In the seventh and eighth spots on the list were the speaker of the city legislature in each region's capital city and the Prosecutor General of the region, respectively. In ninth and 10th places were the regional head of the Interior Ministry and the chief justice of the region. Thus, the majority of the 10 most influential positions were federal posts, and within this category, most are connected with the siloviki. Considering that all high-ranking officials are now appointed by Moscow, only three of the 10 most influential positions are held by individuals native to the cities and regions in which they serve -- namely, the speakers of the regional and municipal legislatures and the mayors of the regional capitals. Mayors are the only influential officials directly elected by voters, and they are precisely the ones who have become targets of massive attacks from federal authorities.

It should be noted that the results of the institute's survey in 2003 showed a completely different picture. Of the more than 60 regions studied, security and law enforcement officials were counted among the 10 most influential persons in only one or two regions, but in most cases they did not even make the list of the top 35 most influential political figures. In 2003, the local oligarchs and top managers were the most influential centers of power.

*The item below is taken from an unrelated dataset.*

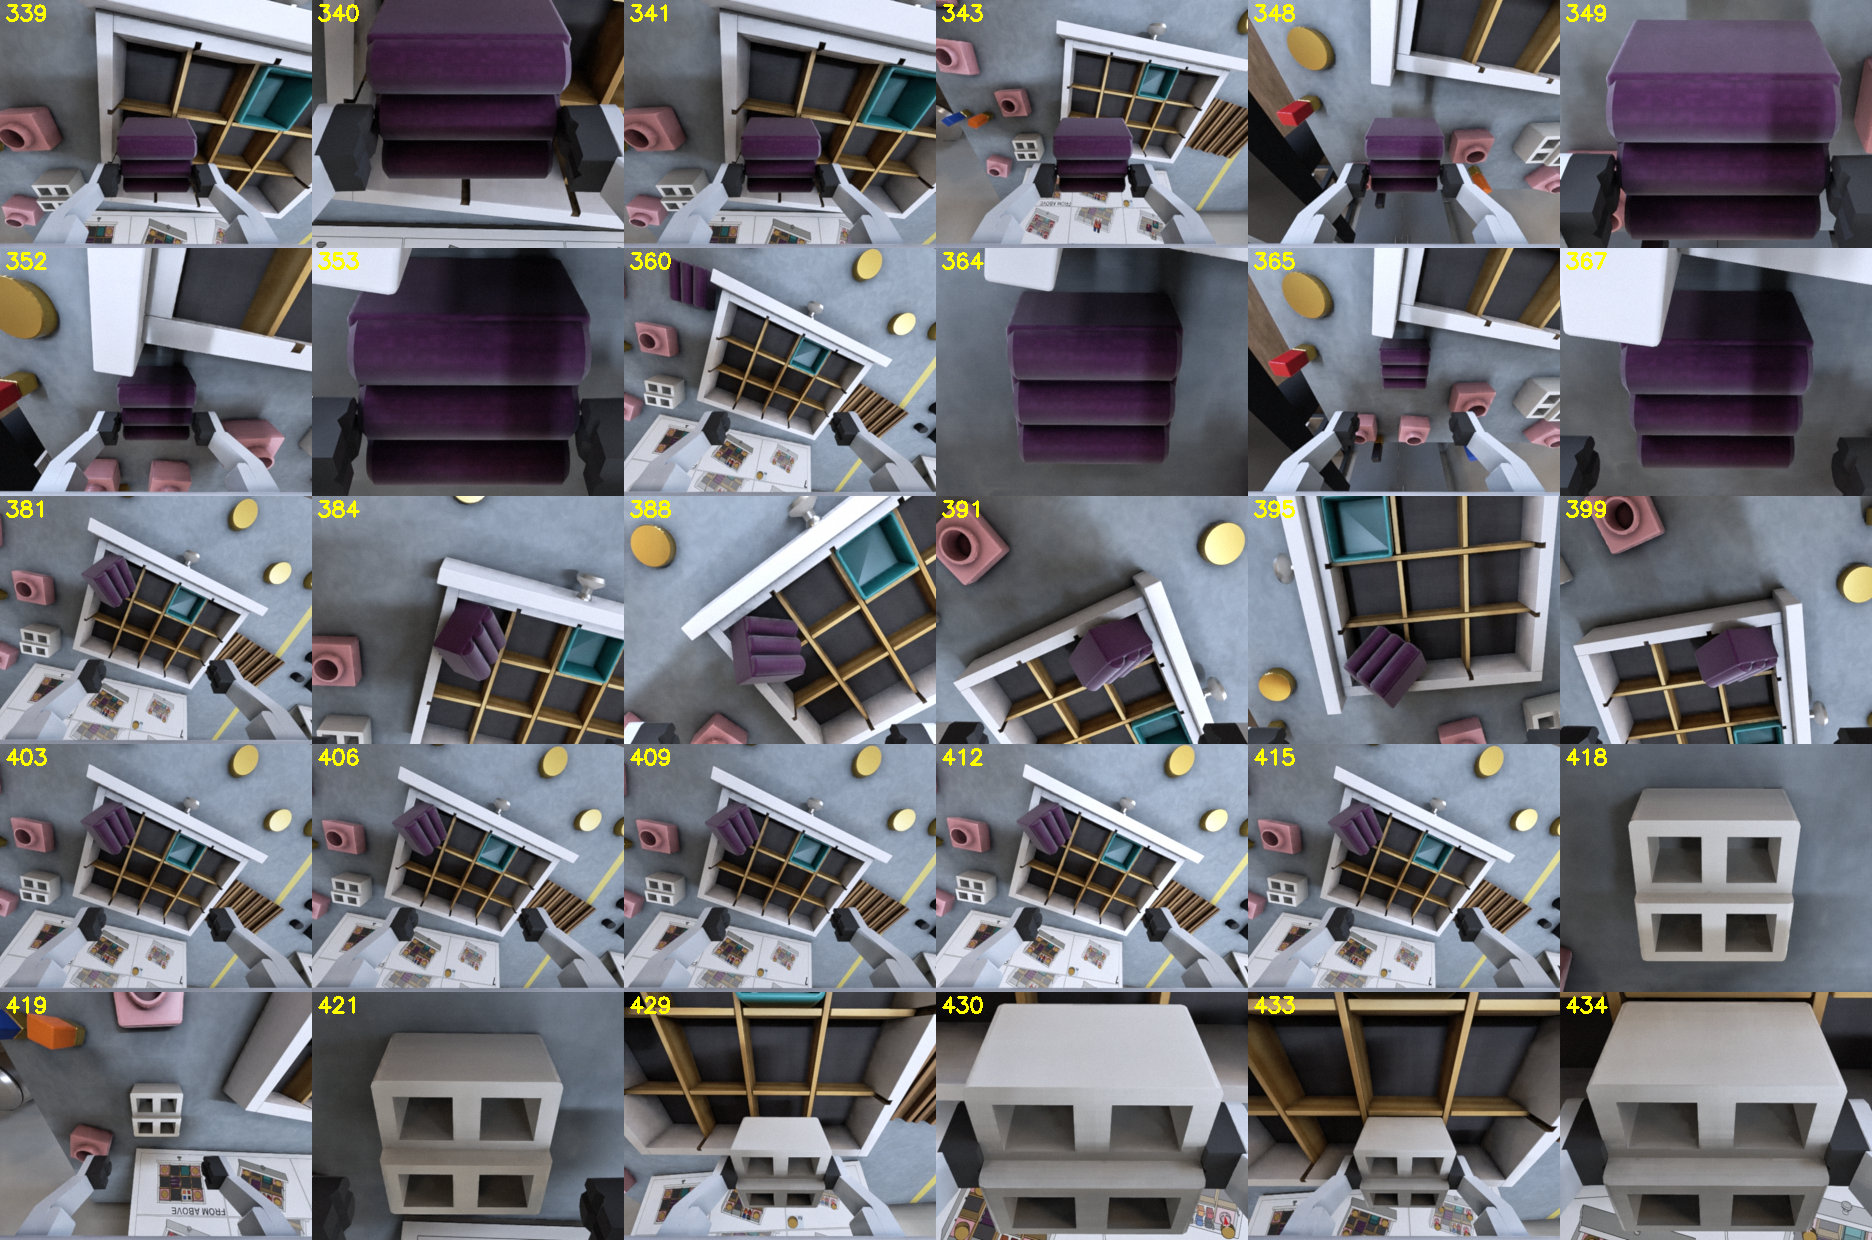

It is important to note that the growing influence of the regional siloviki has occurred at the same time that they have been rotated to other areas. Not only has the influence of siloviki generals on regional politics sharply increased, but more than half of them with deep personal roots in their regions have been replaced by generals coming in from other regions.

Russian history already knows one well-known attempt at entrusting a military leader -- or "silovik" in the broader sense -- with managing affairs in the regions. And it was very successful! Perhaps the best example of this was Count Alexei Arakcheyev, a general and statesman under Tsar Alexander I, in whose name the term arakcheyevshchina was coined. Will the new arakcheyevshchina be more successful?

Nikolai Petrov is a scholar in residence at the Carnegie Moscow Center.